もし大統領選でヒラリーが勝っていたら、インド・太平洋戦略はあったでしょうか?
そう考えると、アメリカ国民はすんでのところで踏み止まってくれたのかなと思ったりする。
とはいうもののアメリカの動きには解せないものも少なくない。
例えば中東で、プーチン(というよりロシア軍)を怒らせるような行動や
東欧での対露軍備増強など、トランプ大統領の考えとは根本的に違うような気はしますけど、トランプ大統領もまだ全て自分の思い通りにはならないようです。

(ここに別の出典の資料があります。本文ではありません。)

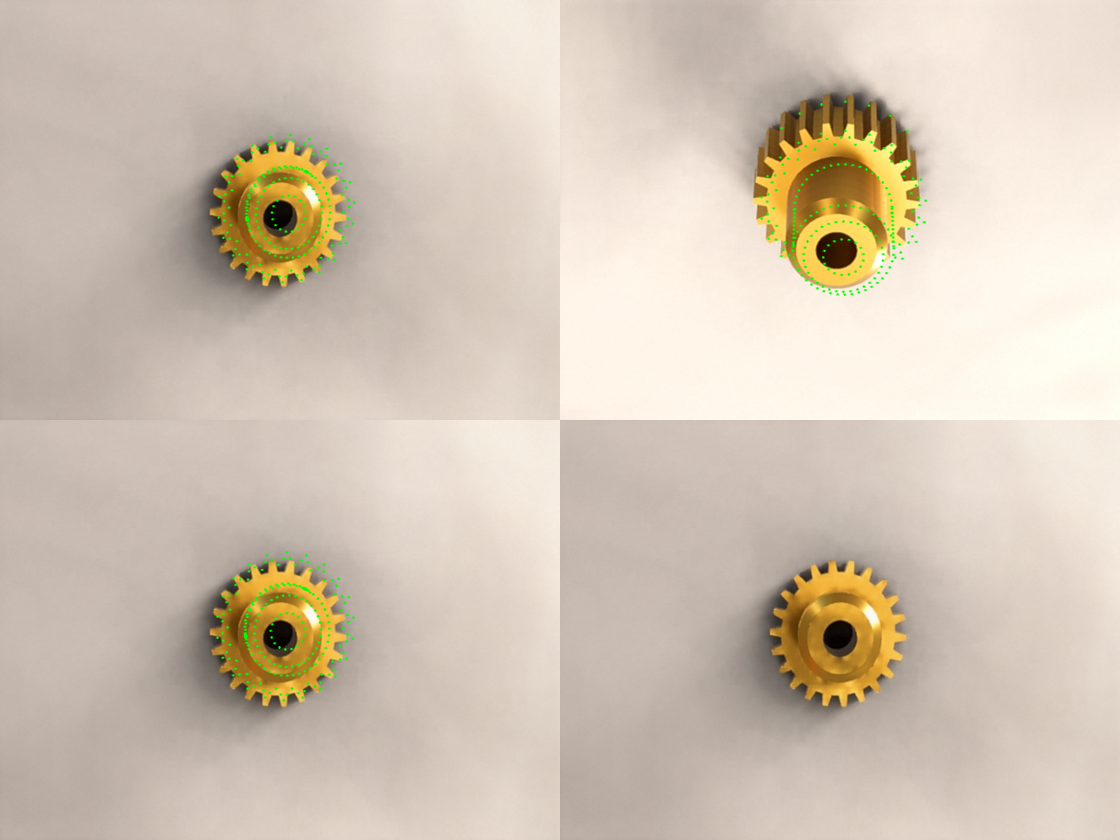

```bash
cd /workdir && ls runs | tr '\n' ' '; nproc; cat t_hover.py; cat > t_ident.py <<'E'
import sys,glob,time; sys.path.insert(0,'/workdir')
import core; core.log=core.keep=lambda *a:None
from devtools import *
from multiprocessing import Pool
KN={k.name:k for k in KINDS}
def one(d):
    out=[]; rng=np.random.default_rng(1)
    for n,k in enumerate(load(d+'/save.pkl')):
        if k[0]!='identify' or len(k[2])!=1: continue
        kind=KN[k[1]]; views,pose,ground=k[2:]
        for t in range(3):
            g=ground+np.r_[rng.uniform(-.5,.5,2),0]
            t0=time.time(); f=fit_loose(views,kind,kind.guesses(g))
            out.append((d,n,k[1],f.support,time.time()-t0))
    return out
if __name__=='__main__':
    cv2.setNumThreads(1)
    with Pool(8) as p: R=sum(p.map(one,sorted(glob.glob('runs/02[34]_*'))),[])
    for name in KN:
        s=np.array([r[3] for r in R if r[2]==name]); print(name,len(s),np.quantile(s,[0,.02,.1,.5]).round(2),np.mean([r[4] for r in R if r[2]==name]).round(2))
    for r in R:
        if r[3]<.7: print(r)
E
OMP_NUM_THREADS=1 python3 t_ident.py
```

中国の野望を恐れるなら、ロシアはどうしても、アチラ側に追いやるべきではないと思いますが、そうではない勢力がいるということなのでしょう。
中国経済の出鱈目ぶりをみたら、これからの10年の間に、確かに中国は経済危機やバブル崩壊に見舞われるものと思われますが、だからと言ってそれだけに賭け、侮り、準備を怠ってよいものではないでしょう。
習近平が暗愚だとか、凡庸だとか言ってみても、ライバルを抑え込み、
長老を黙らせ、皇帝の座を掴んだ手腕は決して侮れるものではない。
たかが憲法改正にすら手こずるような日本が、このまま・・・準備も覚悟もできないまま・・・アメリカが弱体化し長期的衰退に入るのだとしたら?
2030年代。。。残された時間は少ない。少な過ぎる。。。